『碧巌録』第四十三則にあります。
挙す。僧、洞山に問う、「寒暑到来す、如何が廻避せん」。山云く、「何ぞ無寒暑の処に向かって去らざる」。
僧云く、「如何なるか是れ無寒暑の処」。山云く、「寒時は闍黎を寒殺し、熱時は闍黎を熱殺す」。
「闍黎」とは阿闍梨の略で僧の尊称、ここでは、「お前さん」という程の意。「殺」は意を強める助辞、ゆえに、「寒殺」「熱殺」は寒さに成り切る、熱さに成り切るという意。
云うまいと思えど今日の暑さかな
暑い時には何をしても暑いものです。寒い時も、
こたつにはやはりこたつの寒さかな
で、やはりどうしても寒いものです。
一人の僧が中国曹洞宗を開いた洞山和尚(807~868)に問います、「寒暑到来す、如何が廻避せん」。洞山和尚答えます、「何ぞ無寒暑の処に向かって去らざる――寒暑のない処に行ったらよいではないか」。僧、更に問います、「如何なるか是れ無寒暑の処」。洞山一喝して云います、「寒時は闍黎を寒殺し、熱時は闍黎を熱殺す――寒い時には徹底的に寒さに成り切り、暑い時には徹底的に暑さに成り切る」。

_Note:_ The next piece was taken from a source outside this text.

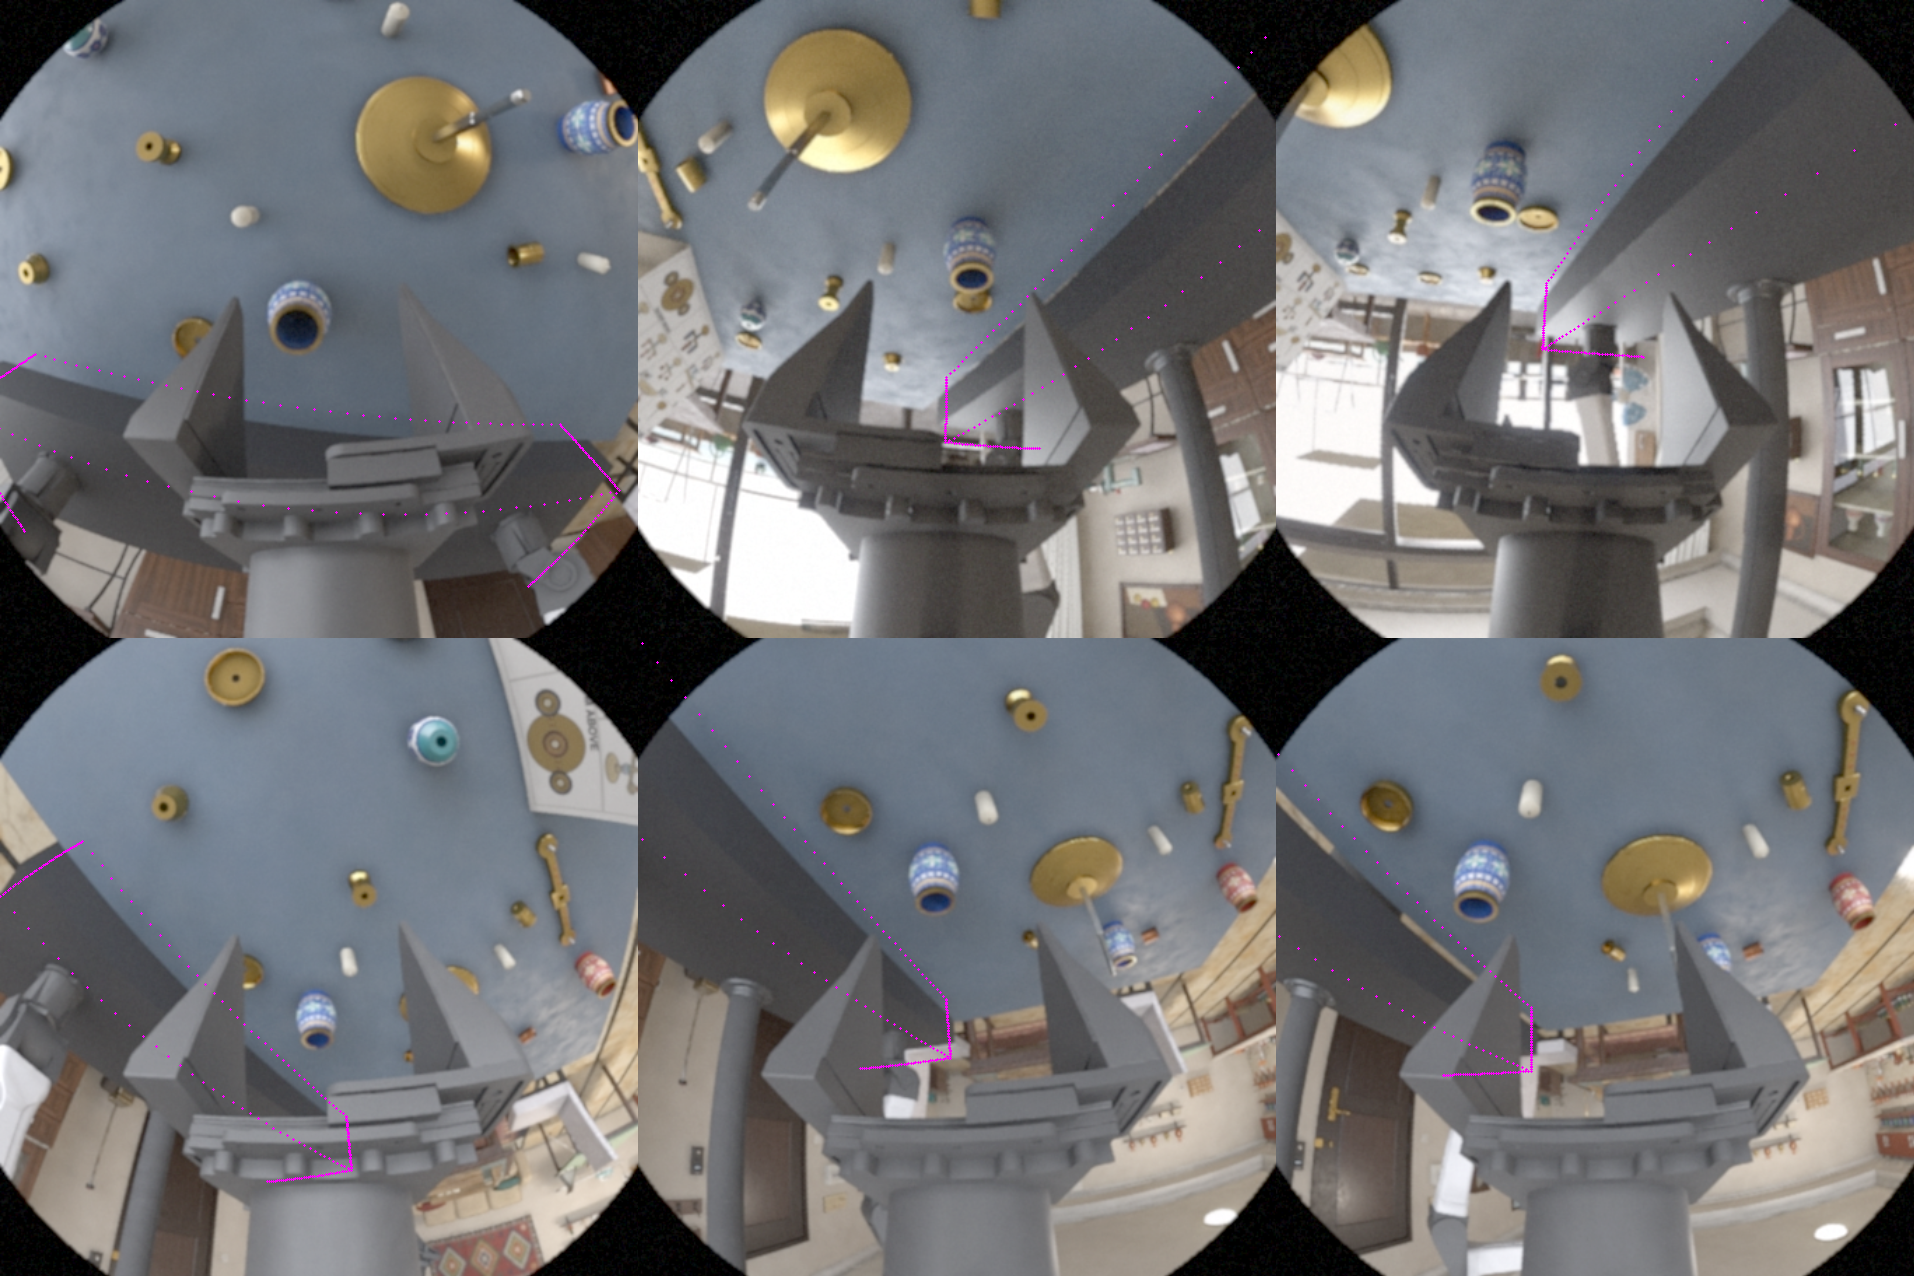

寒さ暑さを相対的にとらえて比べるゆえに、悩みや苦しみがあるのです。それに成り切ってしまえば、それを感じる自己もなくなり、吹雪の山野でスキーを楽しんだり、炎熱の球場で野球に熱中する時のように、寒暑の中にあっても寒暑を感じないと云うのです。
しかし、この話は「寒さ」「暑さ」の話ではありません。「生」と「死」の問題です。
「寒暑到来す、如何が廻避せん」とは、生死の一大事に直面した時、どうすればそこから脱する事が出来るかと云う問題です。
「無寒暑」、生死のない世界などあり得ません。洞山和尚は生きる時は「生」に、死ぬ時は「死」に徹し切ることが生死から逃れる道だと云うわけです。人間は生まれた以上死んで行かねばなりません。その死にもポックリ死んで行く人もあれば、もだ悶え苦しんで死んで行く人もあり、天災はもとより、
事故の人災で死ぬ人もいます。どのような死に方にせよ、死は死に徹して、即ち、死にまかせ切って死んで行けばよいのであって、「恰好よく死のう」などと思う必要はありません。要は寒暑、即ち生死に徹し切れるかどうかが問題であって、苦しみ悶えて死ぬ事も、死に徹し切れば、それもまたよいと云うわけです。
良寛和尚は、「生きる時は生きるが宜しく候、死ぬ時は死ぬが宜しく候」と、苦しい時には苦しいにまかせ、死ぬ時には死にまかせて何のはからいも施す事もなく、「うらを見せおもてを見せてちるもみじ」と辞世の句を漏らして静かに息を引きとります。
博多の仙厓和尚は、「死にともない! 死にともない!」とつぶやきながら死んで行きます。
私達も、何時、死がやって来るかも知れません。いつ来てもいいように、心の準備だけはしておきたいものです。